A major reason foreign players now see opportunities in China is its regulatory reform, which aims to introduce more and better novel drugs. Various FDA-like measures are being implemented: accepting overseas clinical data, allowing research-based biotechs to outsource manufacturing, offering priority review and conditional approval for innovative drugs, initiating a 60-day timeline for IND approvals and formulating the first rare disease catalog. Those measures come on the heels of China's membership in the International Council for Harmonization in 2017, which means China is becoming more aligned with international standards for clinical trials.
And to Walker, an AD expert, China's National Medical Products Administration (NMPA) recently granting conditional approval to Shanghai Green Valley (Group) Co. Ltd.'s GV-971 for AD is a regulatory breakthrough. The approval was based on the clinical data from a multicenter phase III study that enrolled 818 patients. (See BioWorld, Nov. 6, 2019.)
"I think the NMPA are quite pragmatic, in the sense that they say, 'Okay, you've got one study. It's positive. There's an unmet need. We have millions of people in China looking for this drug. Let's be pragmatic. Let's approve it,'" said Walker.
"Combining the NMPA's pragmatism and the FDA's efficiency is really a nice mix, and I think this really opens things up for people to come to China to do studies in China to get drugs approved in China," she added.
And speaking of pragmatism, China represents a vast patient pool after all, and patients are mostly treatment-naive. When Walker considered where to conduct multiregional clinical trials, the first question she asked herself was where the patients are.
"Not only are there more patients in Asia and China, but also they are the ones that need to be targeted," she said. Cerecin is launching a multiregional phase III study of its AD drug candidate, tricaprilin, in mild to moderate AD, and 200 out of 300 patients are from China.
The biotech designed the study to meet the requirements for marketing approval in China.
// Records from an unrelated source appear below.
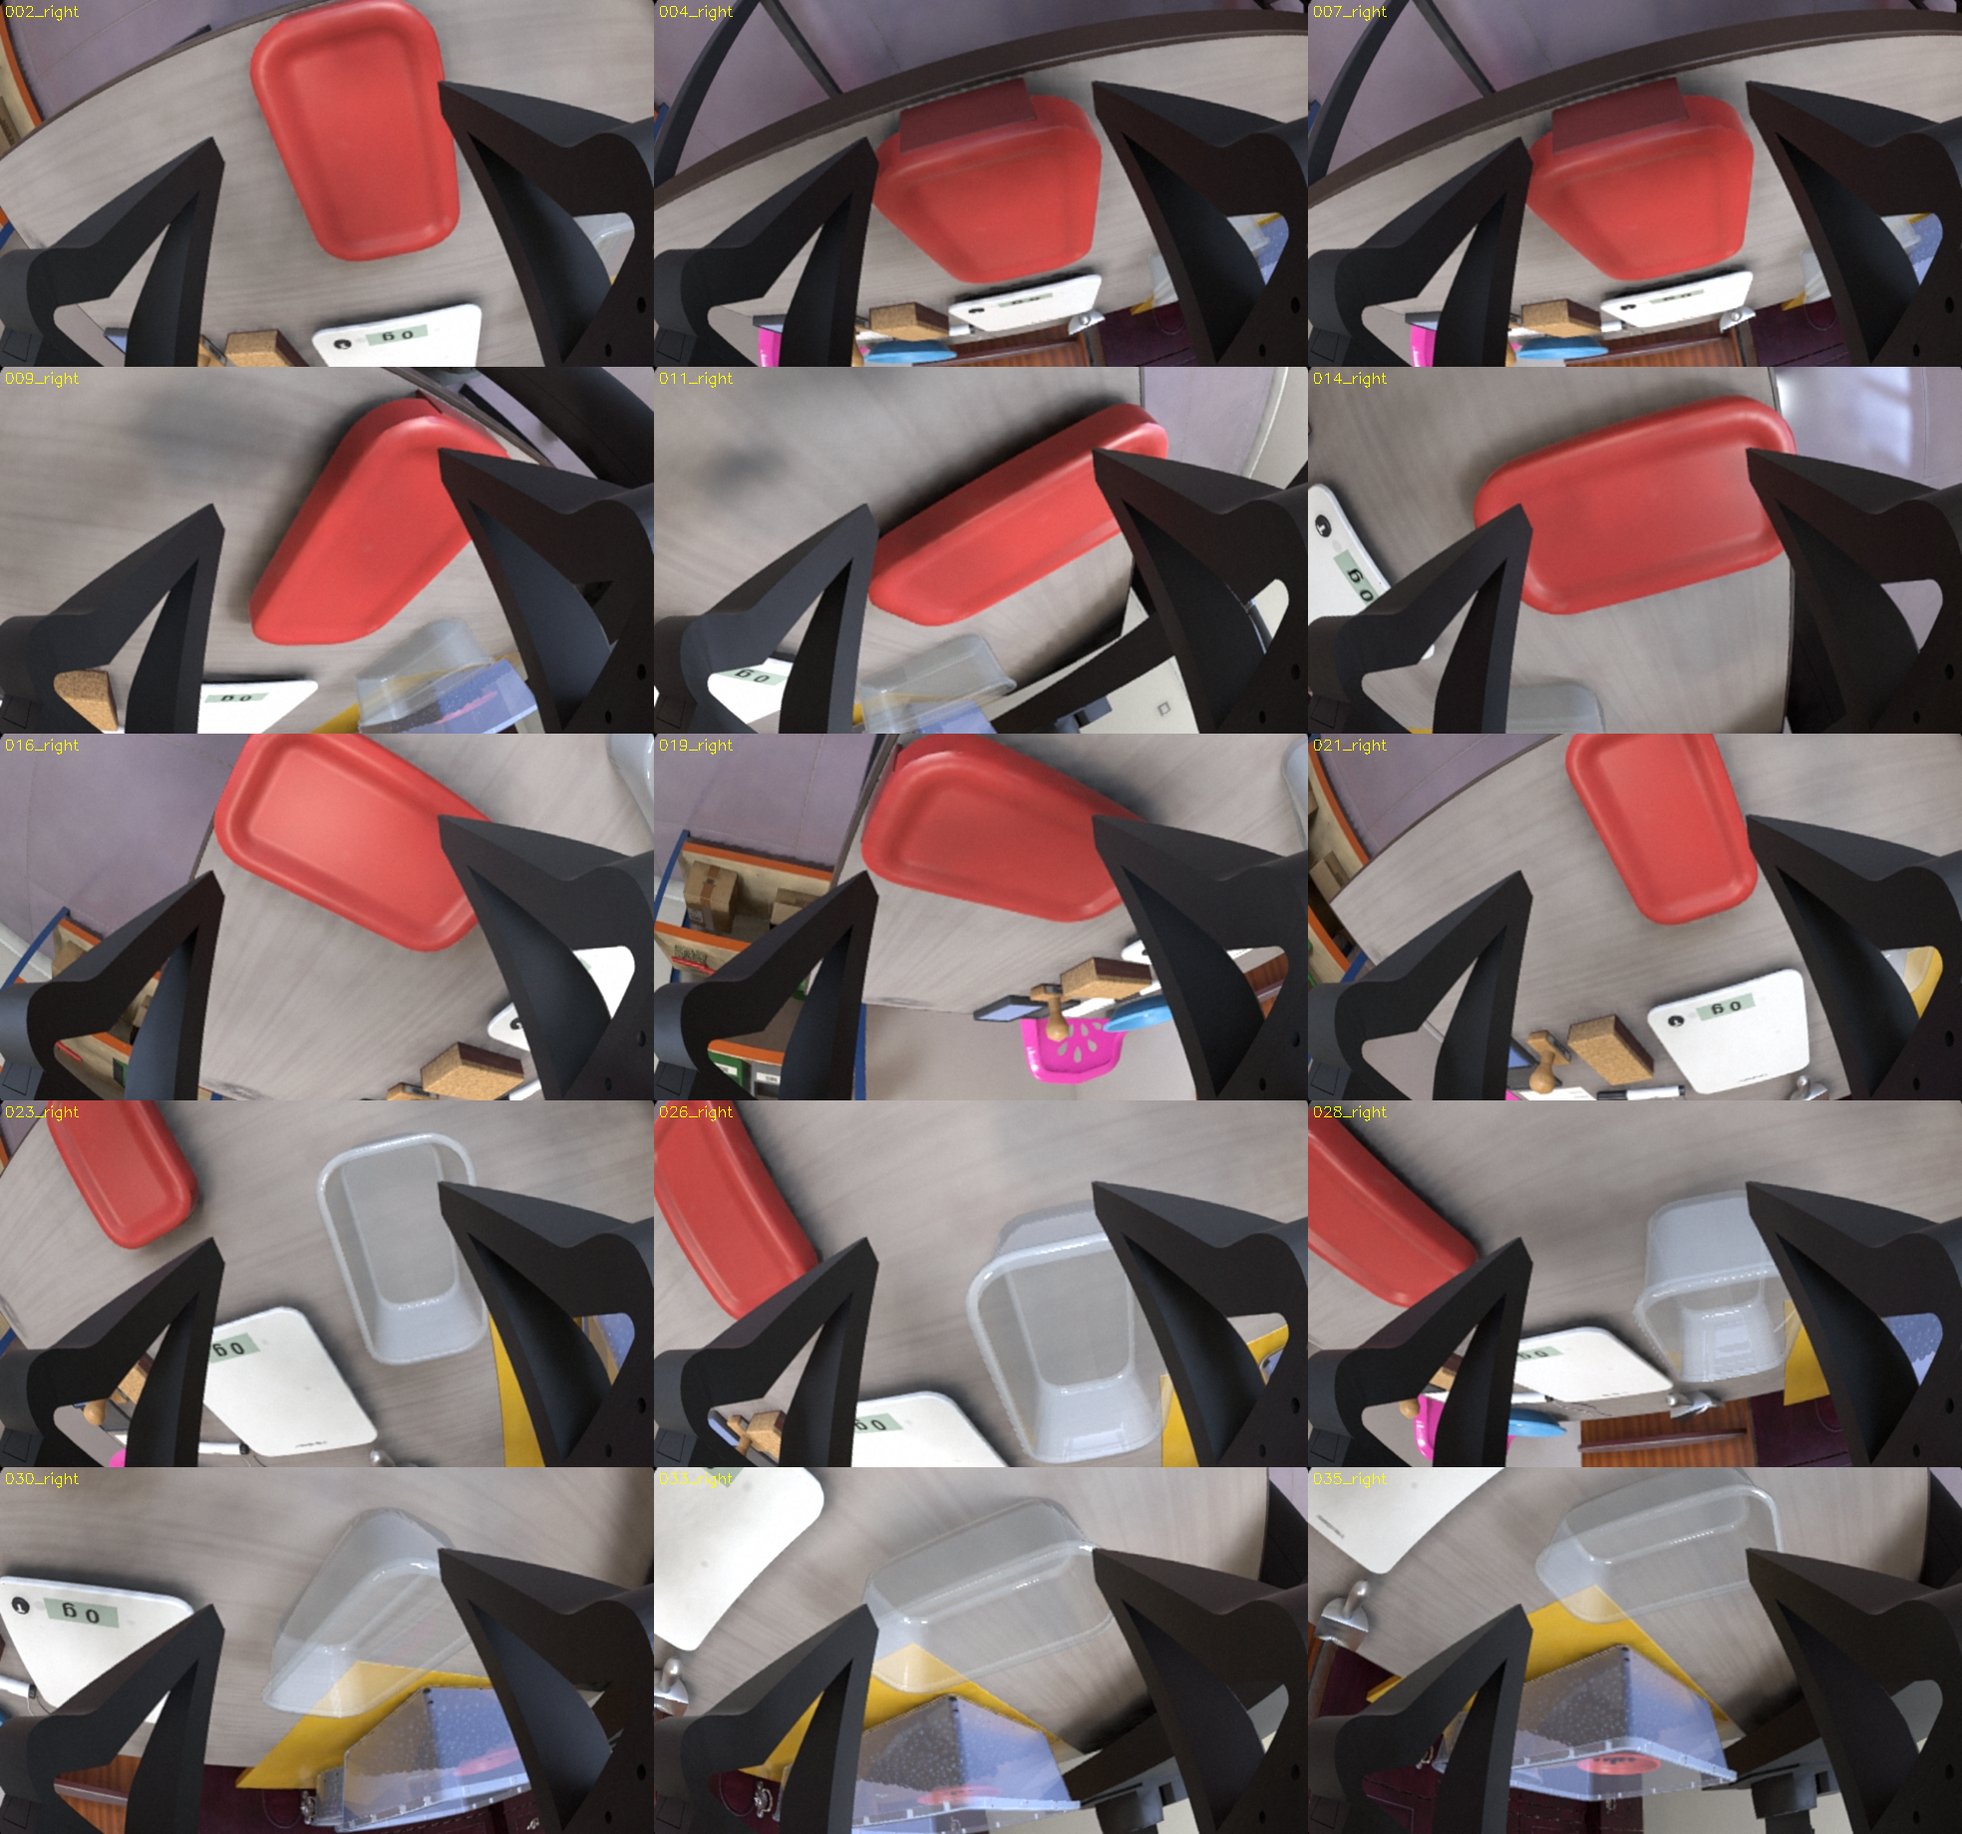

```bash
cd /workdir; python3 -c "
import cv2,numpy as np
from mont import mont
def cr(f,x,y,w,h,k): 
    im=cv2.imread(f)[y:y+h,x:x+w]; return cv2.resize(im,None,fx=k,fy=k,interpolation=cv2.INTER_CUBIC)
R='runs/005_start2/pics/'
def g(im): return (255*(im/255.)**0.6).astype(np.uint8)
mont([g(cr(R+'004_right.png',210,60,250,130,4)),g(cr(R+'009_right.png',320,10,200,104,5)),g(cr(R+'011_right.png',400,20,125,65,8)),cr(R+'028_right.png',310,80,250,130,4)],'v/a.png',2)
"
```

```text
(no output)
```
Winning the first China approval is valuable, Walker noted.
"China is a huge market for any company here. Even if we never got approval anywhere else, it still is a huge market in itself. Secondly, approval in China can also get us approval in certain other countries in Asia for sure," she explained.
Cerecin is one of the foreign players that benefit from China's regulatory environment that aims to benefit all, not just Chinese biotech companies.
Drug development costs are also significantly lower in China, according to Dan Zhang, executive chairman of Beijing-based CRO Fountain Medical Development.
"The cost of conducting clinical trials in China is one-third or one-fourth of that in the U.S.," he said. The newly implemented marketing authorization holder system allows manufacturing to be outsourced.
He said biotech companies should conduct trials simultaneously in the U.S. and China to take advantages of both environments. (See BioWorld, Nov. 13, 2019.)
A few reminders
There are a few things to note for companies that are keen to carry out clinical trials in China, regulatory experts reminded the audience.
"Before applying for a pre-IND meeting with the NMPA, I advise the companies to prepare all the materials needed, otherwise there won't be enough information for the regulators to decide if the meeting is necessary," said Charley Sha, head of regulatory affairs at PPC China Group.
More detailed technical documents, such as the asset's chemistry, manufacturing and controls, are particularly useful so that the regulators can better understand an innovative drug candidate, Sha explained. Well-managed pre-IND communications can shorten the IND review and lower clinical hold risk.
Once the asset moves into NDA-ready stage, companies should conduct quality control (QC) testing before filing for an NDA. "For innovative drugs, there might not be a sample product. Companies should think about the manufacturing timeline to pump out sample products early for a QC test before NDA submission," he explained.
New regulations need to be considered as well, Sha noted. The Human Genetic Resources Regulations implemented in June serve as an example. Any foreign biotech companies or institutes intending to use China's human genetic resources for scientific research must engage a Chinese partner. Approval is also required to transfer Chinese human genetic resources abroad.